I made an old pinhole camera years ago in school...it was so fun.
SOMEDAY I will have time to get back to something more than family photos...I am so fond of B&W ans Sepia.
Blessings & thanks for a lovely tour of the contryside!

julie said...

I must to admit to a strong streak of jealousy, Lucy. My Lumix, an earlier model, has a decided lack of pinhole feature.

Lovely!

Plutarch said...

Melancholy is a gentle form of sadness which can be enjoyed. There is no suffering in melancholy, just an urge to think of things as they are, rather than as they might be or have been. These photographs, thanks patly to the pinhole but largely to your vision, are at a perfect pitch for a melancholy season. I enjoyed them and shall enjoy going back to them.
I have heard that it is called a "bridge camera" which is what I think my Olympus is.

Catalyst said...

Very interesting.

Lucy said...

Thanks visitors.

Elizabeth and Julie, hello old friends!

The Lumix camera is indeed a bridge, as was the last one, a Canon Powershot S3IS. It might fit into a large pocket, the Canon did until it had a lens protector sleeve and UV filter added to it, which made it look grander than it was. The Lumix is awaiting its UV filter, which should screw neatly onto the retractable part of the lense. It has a more powerful zoom than the Canon, and a Leica lense which the reviews said was better than many 'kit' lenses supplied with DSLRs.

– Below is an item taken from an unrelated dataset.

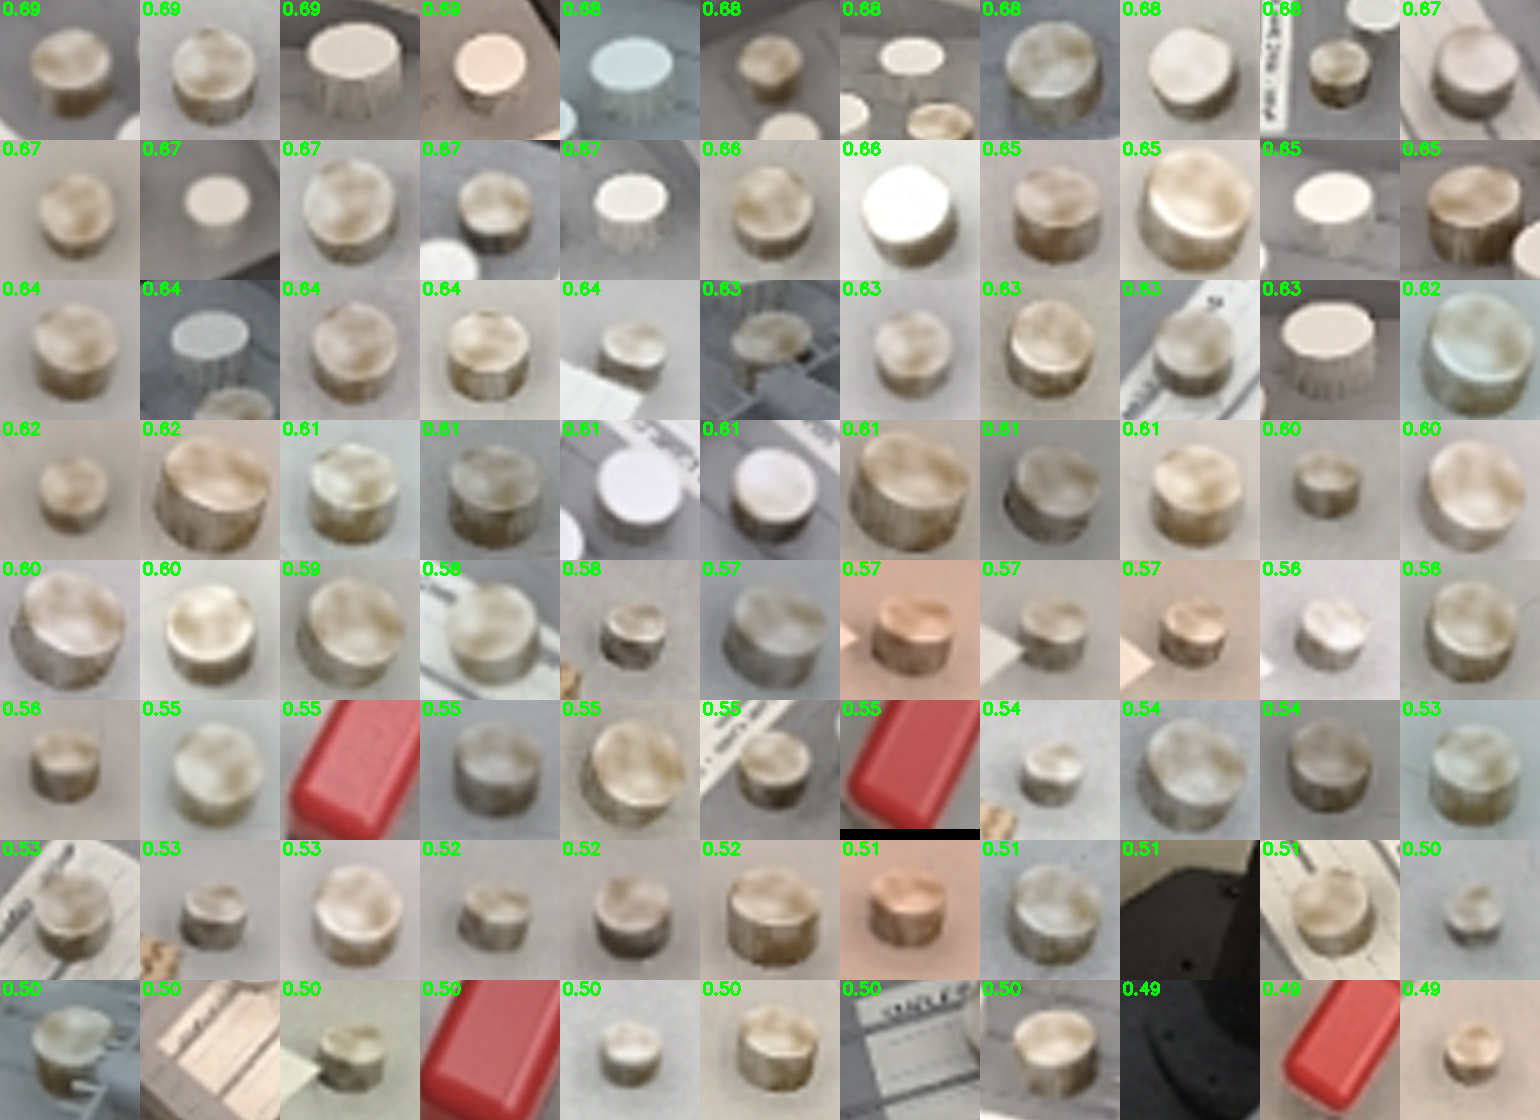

Melancholy: 'Mithradites, he died old.' I love Elizabeth's description it as 'gentle and informative'. I say to the penumbra, thus far and no further. I may come back to this subject...

Meredith said...

Love that factory warehouse window. Such a spooky photograph. I agree with Plutarch that the others are a lovely melancholy match for the season.

Dale said...

Oh. Wonderful!

marja-leena said...

Oooh, I want one! Lovely shots, as always with a great eye. Interesting conversation here too on cameras and melancholia.

herhimnbryn said...

I do like the pin hole effect. The wndow is my favourite.
L. Just waht are the dimensions of this camera?

herhimnbryn said...

That would be window and what!

Dave said...

Great writing, Lucy! Yes, this effect can be achieved in PS, but I'm sure you're right that it results in a larger image. I've only used it a couple of times, and never to such good effect as you have here.

Anil P said...

I remember seeing the pinhole camera as a kid. A neighbour had rigged it up using a box.

It's intriguing the pictures it can throw up.

Lucy said...

Thanks again, and thanks for the Smorg, Dave!

HHB - the camera measures about 12cm wide, about 8cm high and, with the zoom retracted, about 11cm deep, so it's pretty dinky really. The specs at the Panasonic site are here .

Bee said...

Although I've much admired these pictures, which remind me of Depression era photography, I was just STRUCK by the thought that the only remedy for melancholy is melancholy. So true; I've noticed that I when I am touched by melancholia, I tend to wallow in it.

I didn't know about this pinhole thing. How did you discover it? Where is it on the camera?

herhimnbryn said...

Thanks for the info Lucy.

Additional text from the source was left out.